Designer Diary: Dexikon, or A Postmortem Analysis

Designer Diary: Dexikon, or A Postmortem Analysis
Board Game: Dexikon
In the world of video game development, there is the concept of a postmortem: an analysis of a finished project that examines how the different parts of the project came together, what worked well, and what could have been done better. In principle, it's a great way to learn important lessons and improve future development, and it's especially valuable when two or more games with similar themes or gameplay come out close to each other. After a confusing conversation with a fellow game designer who hadn't encountered the term before, I was advised to add this line: Despite the morbid tone of the word, a postmortem is usually done for products that are still very much alive!


From gallery of KAndrw


Almost six years ago, towards the end of 2010, I started work on a deck-building spelling game that would eventually be called Dexikon. The goal was to create a game that helped usher my Scrabble-playing in-laws into the fold of wonderful modern games, and early in development it was clear that there was definitely something to the idea. After a lot of iteration, Dexikon was published in 2015 by Eagle-Gryphon Games.


From gallery of KAndrw


The game is a bit like Ascension, but all the cards are letters and you have to use your cards to spell words. You start with a deck of low-value letter cards that are easy to use, and using them to spell words generates points that you use to buy higher-value (and harder-to-use) letter cards and/or victory points. At the end of the game, you get to use all your cards to spell one massive "last word".


From gallery of KAndrw


Yep. Unfortunately for me, I was not the only person to have this idea, and my slow-and-not-particularly-steady development cycle meant that Dexikon would not be the first deck-building word game to hit the market. That honor would be taken in mid-2013 by Tim Fowers' Paperback, which has achieved widespread recognition as a well-designed and wonderful game.


From gallery of KAndrw
With apologies to Paige Turner because you never did anything to deserve getting an "art" treatment from me.

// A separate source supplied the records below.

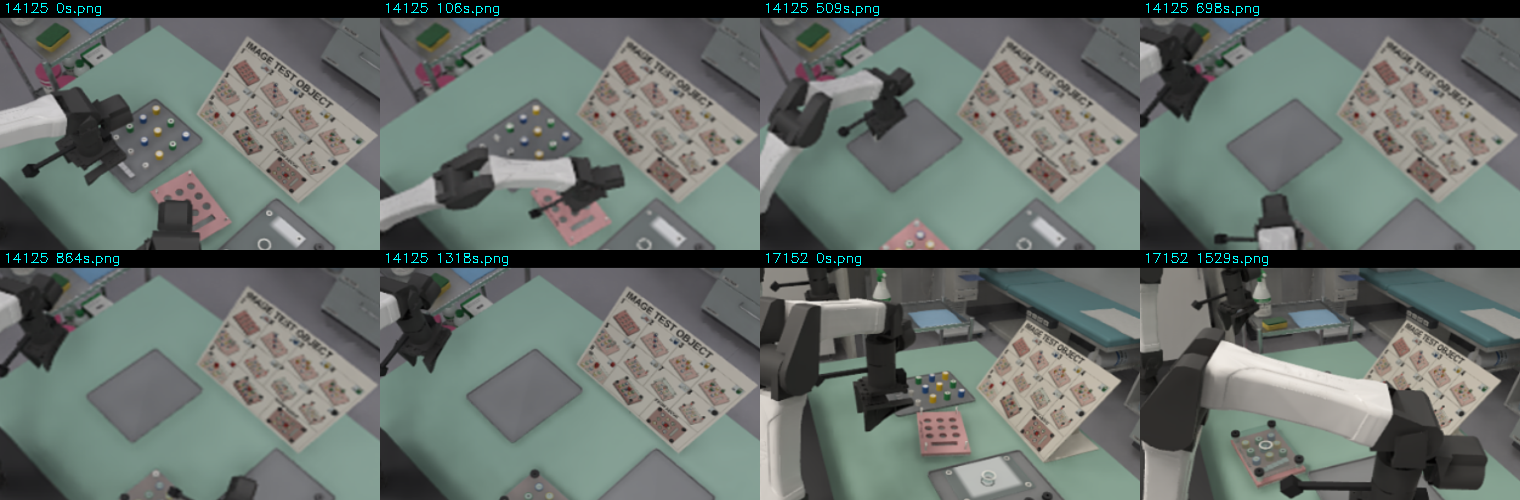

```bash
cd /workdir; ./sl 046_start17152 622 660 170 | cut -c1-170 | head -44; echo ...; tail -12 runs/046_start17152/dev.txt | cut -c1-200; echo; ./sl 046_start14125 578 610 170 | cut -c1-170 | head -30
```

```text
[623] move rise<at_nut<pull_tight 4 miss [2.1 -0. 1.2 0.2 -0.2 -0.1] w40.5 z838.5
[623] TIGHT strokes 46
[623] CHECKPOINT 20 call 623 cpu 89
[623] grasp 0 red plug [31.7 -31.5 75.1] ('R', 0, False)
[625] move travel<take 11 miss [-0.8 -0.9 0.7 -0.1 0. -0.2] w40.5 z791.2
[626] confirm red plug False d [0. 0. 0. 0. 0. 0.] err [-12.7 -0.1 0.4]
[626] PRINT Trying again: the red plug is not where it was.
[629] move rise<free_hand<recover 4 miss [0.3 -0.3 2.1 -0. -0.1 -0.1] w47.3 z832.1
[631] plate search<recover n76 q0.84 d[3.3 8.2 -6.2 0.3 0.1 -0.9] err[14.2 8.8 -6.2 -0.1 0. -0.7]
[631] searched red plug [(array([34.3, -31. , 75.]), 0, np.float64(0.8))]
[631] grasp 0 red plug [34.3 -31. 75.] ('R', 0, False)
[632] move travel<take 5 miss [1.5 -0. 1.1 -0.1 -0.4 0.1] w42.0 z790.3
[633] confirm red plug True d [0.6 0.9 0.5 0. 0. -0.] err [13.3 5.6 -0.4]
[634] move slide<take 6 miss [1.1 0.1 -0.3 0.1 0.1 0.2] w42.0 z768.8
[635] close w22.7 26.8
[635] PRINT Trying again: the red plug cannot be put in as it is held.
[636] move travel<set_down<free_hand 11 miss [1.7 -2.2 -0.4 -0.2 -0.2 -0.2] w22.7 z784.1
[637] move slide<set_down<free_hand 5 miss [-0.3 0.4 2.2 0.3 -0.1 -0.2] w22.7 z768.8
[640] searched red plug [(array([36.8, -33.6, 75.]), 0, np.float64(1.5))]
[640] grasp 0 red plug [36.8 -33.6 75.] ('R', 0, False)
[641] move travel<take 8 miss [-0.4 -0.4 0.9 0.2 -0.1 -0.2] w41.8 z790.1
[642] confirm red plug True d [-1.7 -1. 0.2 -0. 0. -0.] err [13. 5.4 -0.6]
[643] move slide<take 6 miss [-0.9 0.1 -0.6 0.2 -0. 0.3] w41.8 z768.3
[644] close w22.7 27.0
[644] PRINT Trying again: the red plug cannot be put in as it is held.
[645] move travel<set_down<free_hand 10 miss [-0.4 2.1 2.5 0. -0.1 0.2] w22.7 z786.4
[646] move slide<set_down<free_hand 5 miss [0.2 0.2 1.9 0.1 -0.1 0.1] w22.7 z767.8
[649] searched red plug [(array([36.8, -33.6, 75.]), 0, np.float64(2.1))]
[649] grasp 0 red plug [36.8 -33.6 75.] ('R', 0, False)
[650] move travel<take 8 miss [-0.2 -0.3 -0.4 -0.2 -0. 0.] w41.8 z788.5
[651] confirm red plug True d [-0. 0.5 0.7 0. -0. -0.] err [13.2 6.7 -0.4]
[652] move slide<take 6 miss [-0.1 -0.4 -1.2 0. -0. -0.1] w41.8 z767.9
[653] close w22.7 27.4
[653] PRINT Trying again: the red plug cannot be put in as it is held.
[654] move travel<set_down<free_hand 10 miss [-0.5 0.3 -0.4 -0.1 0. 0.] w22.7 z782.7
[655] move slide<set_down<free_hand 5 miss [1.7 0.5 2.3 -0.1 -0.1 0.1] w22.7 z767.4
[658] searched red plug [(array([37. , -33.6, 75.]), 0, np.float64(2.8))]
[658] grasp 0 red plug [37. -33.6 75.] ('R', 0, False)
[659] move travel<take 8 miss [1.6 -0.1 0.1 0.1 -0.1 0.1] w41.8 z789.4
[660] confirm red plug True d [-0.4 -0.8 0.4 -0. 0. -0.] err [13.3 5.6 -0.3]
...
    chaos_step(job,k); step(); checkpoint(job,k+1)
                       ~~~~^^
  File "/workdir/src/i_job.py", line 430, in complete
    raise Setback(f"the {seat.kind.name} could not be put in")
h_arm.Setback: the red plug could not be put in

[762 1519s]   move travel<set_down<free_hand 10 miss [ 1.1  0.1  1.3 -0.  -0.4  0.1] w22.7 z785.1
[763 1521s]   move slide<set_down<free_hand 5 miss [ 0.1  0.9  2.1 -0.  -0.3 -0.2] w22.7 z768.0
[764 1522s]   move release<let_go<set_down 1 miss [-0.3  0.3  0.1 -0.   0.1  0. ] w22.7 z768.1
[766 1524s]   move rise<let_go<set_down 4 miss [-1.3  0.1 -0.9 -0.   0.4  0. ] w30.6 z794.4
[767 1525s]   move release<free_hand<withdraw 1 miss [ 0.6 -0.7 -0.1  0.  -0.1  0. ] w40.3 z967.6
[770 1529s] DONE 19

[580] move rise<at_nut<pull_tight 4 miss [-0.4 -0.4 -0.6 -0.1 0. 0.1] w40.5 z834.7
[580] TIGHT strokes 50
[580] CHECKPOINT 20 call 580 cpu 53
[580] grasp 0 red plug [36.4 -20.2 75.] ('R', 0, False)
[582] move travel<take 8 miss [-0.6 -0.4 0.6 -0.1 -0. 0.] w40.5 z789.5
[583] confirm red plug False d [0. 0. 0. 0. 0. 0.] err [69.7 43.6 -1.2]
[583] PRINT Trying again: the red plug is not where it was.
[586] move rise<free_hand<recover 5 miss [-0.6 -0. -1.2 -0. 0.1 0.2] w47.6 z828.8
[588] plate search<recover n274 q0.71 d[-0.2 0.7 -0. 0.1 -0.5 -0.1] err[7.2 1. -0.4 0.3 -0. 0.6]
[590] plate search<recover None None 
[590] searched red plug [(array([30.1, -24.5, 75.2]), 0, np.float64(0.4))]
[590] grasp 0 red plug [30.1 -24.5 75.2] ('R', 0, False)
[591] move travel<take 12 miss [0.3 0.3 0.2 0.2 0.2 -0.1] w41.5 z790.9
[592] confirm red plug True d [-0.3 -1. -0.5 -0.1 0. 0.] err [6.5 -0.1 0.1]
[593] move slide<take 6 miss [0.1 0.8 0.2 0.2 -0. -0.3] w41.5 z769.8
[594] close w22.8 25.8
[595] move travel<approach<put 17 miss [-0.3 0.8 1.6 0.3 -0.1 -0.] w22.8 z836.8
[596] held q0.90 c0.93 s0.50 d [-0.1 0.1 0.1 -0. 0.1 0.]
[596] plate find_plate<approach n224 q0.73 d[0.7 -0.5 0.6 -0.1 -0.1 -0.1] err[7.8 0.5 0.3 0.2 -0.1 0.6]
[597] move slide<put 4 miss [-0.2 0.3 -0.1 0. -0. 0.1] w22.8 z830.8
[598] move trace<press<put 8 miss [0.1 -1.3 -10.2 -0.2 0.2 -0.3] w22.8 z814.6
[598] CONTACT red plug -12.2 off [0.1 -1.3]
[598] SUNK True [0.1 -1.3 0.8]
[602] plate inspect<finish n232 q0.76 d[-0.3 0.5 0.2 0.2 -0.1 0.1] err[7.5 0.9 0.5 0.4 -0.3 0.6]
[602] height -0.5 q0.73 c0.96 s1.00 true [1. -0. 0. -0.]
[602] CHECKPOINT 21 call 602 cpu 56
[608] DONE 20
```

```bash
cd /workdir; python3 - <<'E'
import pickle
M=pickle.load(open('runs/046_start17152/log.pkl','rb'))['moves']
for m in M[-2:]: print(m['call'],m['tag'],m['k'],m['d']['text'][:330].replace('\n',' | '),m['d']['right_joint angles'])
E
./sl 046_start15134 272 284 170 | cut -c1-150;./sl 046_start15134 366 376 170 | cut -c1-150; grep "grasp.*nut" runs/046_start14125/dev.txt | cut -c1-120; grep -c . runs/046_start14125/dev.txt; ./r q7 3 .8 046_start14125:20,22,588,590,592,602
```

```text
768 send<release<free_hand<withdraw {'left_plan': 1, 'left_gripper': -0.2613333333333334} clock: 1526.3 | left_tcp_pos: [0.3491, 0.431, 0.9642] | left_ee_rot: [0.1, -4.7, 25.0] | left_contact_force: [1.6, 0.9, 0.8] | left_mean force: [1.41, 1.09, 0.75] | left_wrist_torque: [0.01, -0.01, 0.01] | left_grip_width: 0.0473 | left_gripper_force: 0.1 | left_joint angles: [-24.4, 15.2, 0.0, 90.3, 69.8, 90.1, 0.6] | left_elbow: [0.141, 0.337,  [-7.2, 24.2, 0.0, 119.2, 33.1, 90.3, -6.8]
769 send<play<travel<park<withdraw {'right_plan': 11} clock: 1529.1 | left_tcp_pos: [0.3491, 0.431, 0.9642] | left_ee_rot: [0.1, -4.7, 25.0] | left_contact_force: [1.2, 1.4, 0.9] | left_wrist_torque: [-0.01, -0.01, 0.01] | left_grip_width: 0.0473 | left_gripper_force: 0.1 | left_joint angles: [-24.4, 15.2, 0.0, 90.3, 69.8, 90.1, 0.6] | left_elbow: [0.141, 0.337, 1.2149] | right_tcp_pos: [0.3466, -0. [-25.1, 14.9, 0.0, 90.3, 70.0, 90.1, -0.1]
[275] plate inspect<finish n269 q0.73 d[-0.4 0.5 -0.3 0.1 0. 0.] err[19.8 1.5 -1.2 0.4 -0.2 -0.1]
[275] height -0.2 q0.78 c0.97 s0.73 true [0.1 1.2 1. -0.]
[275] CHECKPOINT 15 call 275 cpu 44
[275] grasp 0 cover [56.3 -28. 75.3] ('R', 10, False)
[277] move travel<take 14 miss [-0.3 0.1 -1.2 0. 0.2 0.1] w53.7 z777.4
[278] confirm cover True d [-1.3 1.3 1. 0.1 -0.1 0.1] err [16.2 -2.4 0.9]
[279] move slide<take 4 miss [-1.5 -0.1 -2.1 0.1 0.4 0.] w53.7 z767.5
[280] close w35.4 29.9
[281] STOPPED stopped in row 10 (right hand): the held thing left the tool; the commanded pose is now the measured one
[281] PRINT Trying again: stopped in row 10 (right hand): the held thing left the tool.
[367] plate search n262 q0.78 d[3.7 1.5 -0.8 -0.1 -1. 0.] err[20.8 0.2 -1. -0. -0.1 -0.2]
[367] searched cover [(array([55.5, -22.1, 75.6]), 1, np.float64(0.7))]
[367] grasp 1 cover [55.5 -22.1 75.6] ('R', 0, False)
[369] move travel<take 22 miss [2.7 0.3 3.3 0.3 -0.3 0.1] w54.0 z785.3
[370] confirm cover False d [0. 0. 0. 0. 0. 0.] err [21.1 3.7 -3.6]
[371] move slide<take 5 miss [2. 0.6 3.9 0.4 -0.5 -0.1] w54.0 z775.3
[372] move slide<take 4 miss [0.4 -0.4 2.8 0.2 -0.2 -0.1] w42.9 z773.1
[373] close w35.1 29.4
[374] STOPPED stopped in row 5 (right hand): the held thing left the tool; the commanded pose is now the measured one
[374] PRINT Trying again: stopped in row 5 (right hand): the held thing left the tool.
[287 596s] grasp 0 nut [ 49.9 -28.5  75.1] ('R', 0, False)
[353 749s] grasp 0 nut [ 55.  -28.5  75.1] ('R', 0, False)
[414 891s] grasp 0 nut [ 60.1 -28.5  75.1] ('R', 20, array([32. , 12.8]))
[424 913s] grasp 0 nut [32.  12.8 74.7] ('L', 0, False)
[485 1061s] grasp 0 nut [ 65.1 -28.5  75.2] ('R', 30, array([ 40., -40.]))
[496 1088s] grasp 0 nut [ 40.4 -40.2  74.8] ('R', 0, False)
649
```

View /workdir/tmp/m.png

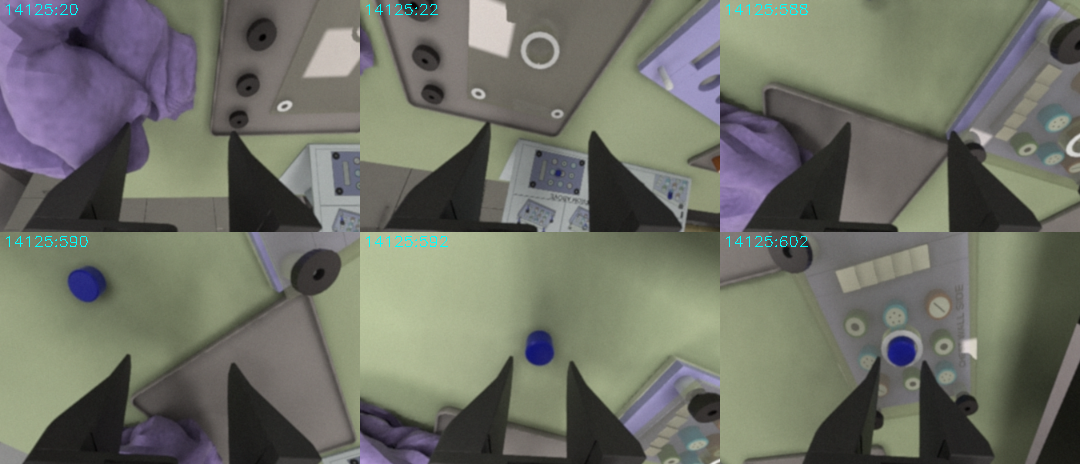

I put Dexikon on the back burner when Paperback was announced on Kickstarter, but after I'd had a chance to buy and play a copy of Paperback post-launch, I decided that there was enough to set the two games apart that it was worth pushing on with Dexikon. The most critical differences boil down to two things...


From gallery of KAndrw


From gallery of KAndrw
[1] In Dexikon, the most common letters (vowels, S and T) are freely available through the game on multi-letter "core" cards. The ES card can be used as E or S, and the AT and IOU cards work the same. This means that the player gets a lot of flexibility from a couple of core cards and few consonants.

In Paperback, you get a handful of vowels in your starting deck, then any vowel cards gained through play are either short-lived (trash upon use) or hotly contested (claiming the common vowels). You also have access to the common vowel card, a card that you can add to your word even though it's not part of your hand.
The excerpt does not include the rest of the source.